Infinite Positioning: Arduino Stepper Motor Basics
A servo points exactly to an angle and stops. A DC motor spins crazily with zero accuracy. The Stepper Motor is the backbone of all 3D printers and CNC machines because it provides infinite, continuous rotation with microscopic, mathematically perfect step execution. This foundational project explores how to use the ubiquitous 28BYJ-48.

Electromagnet Phasing (The ULN2003 Driver)
The 28BYJ-48 Stepper Motor has five wires. You cannot just hook it up to a battery.
- The inside of the motor has multiple distinct electromagnet coils arranged in a circle.
- The rotor is a permanent magnet. To make the motor spin exactly one tiny step, you must energize Coil A, then turn it off, energize Coil B, turn it off, energize Coil C...
- This complex sequential switching requires the ULN2003 Driver Board. You connect Arduino Pins 8, 9, 10, and 11 to the driver
IN1 - IN4.
The Stepper.h Code Logic
Writing the High/Low switching sequence manually is painful.
- You include the native
<Stepper.h>library. - You initialize the object:
Stepper myStepper(2048, 8, 10, 9, 11);(Note that pins 9 and 10 are often swapped in software execution due to how the internal coils are wired!) - The Execution Command: You do not tell it an angle. You tell it an exact step count.

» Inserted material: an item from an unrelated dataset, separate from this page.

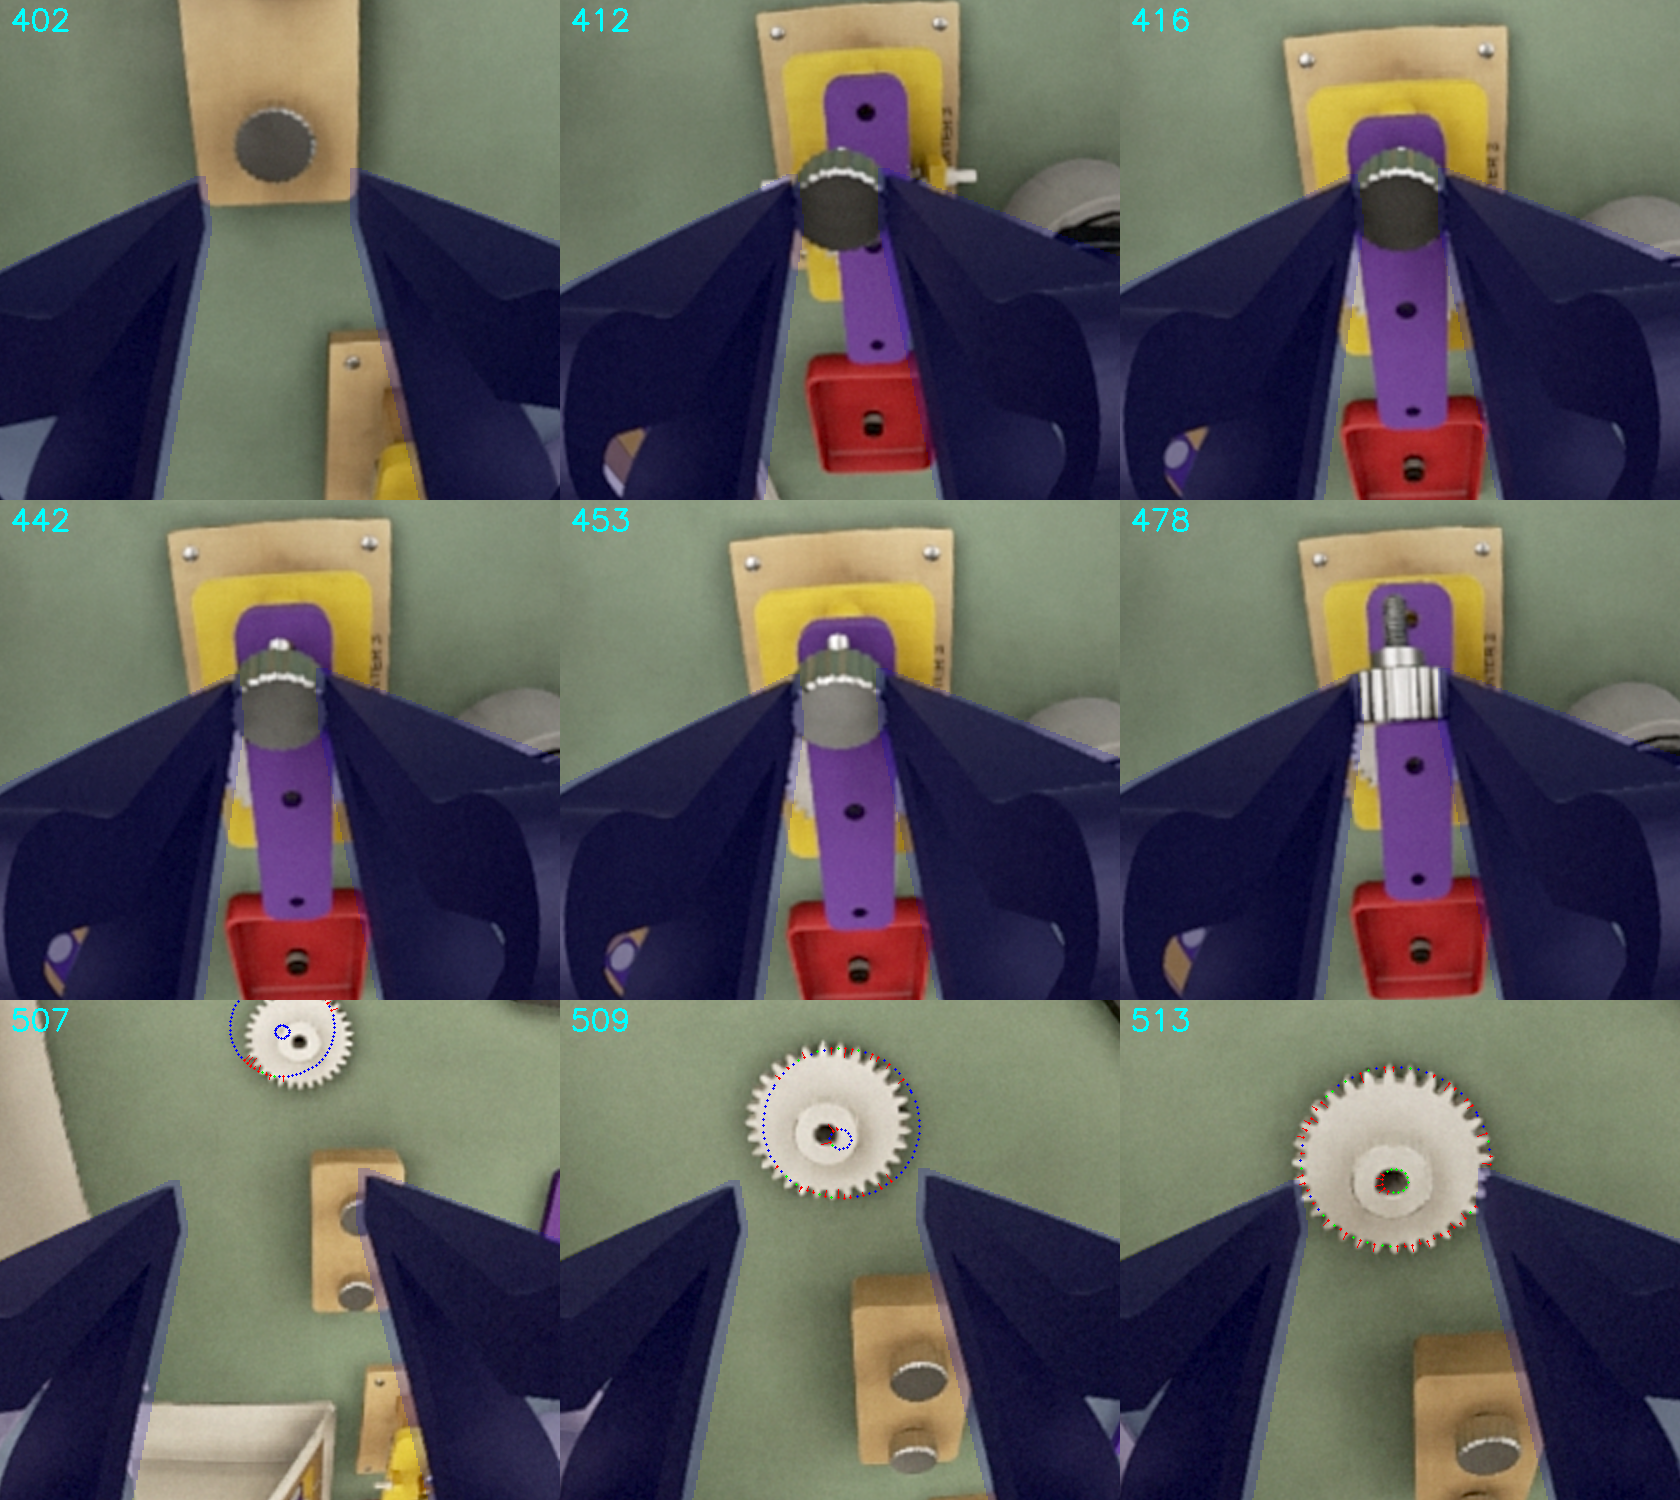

myStepper.setSpeed(10);(10 RPM).myStepper.step(1024);- The Arduino instantly begins firing pulses down the four wires. The electromagnet coils pull the rotor through exactly 1,024 microscopic magnetic clicks. Because the motor has 2,048 steps per revolution... you just commanded a flawlessly exact 180-degree turn!
Basic Stepper Hardware
- Arduino Uno/Nano.
- 28BYJ-48 5V Stepper Motor + ULN2003 Driver Board (The gold standard beginner stepper kit).
- A 5V Breadboard Power Supply Module (Do NOT power the stepper directly off the Arduino 5V pin! It draws sharp, spiked current pulses of over 500mA that will cause the Uno to randomly reset or crash!).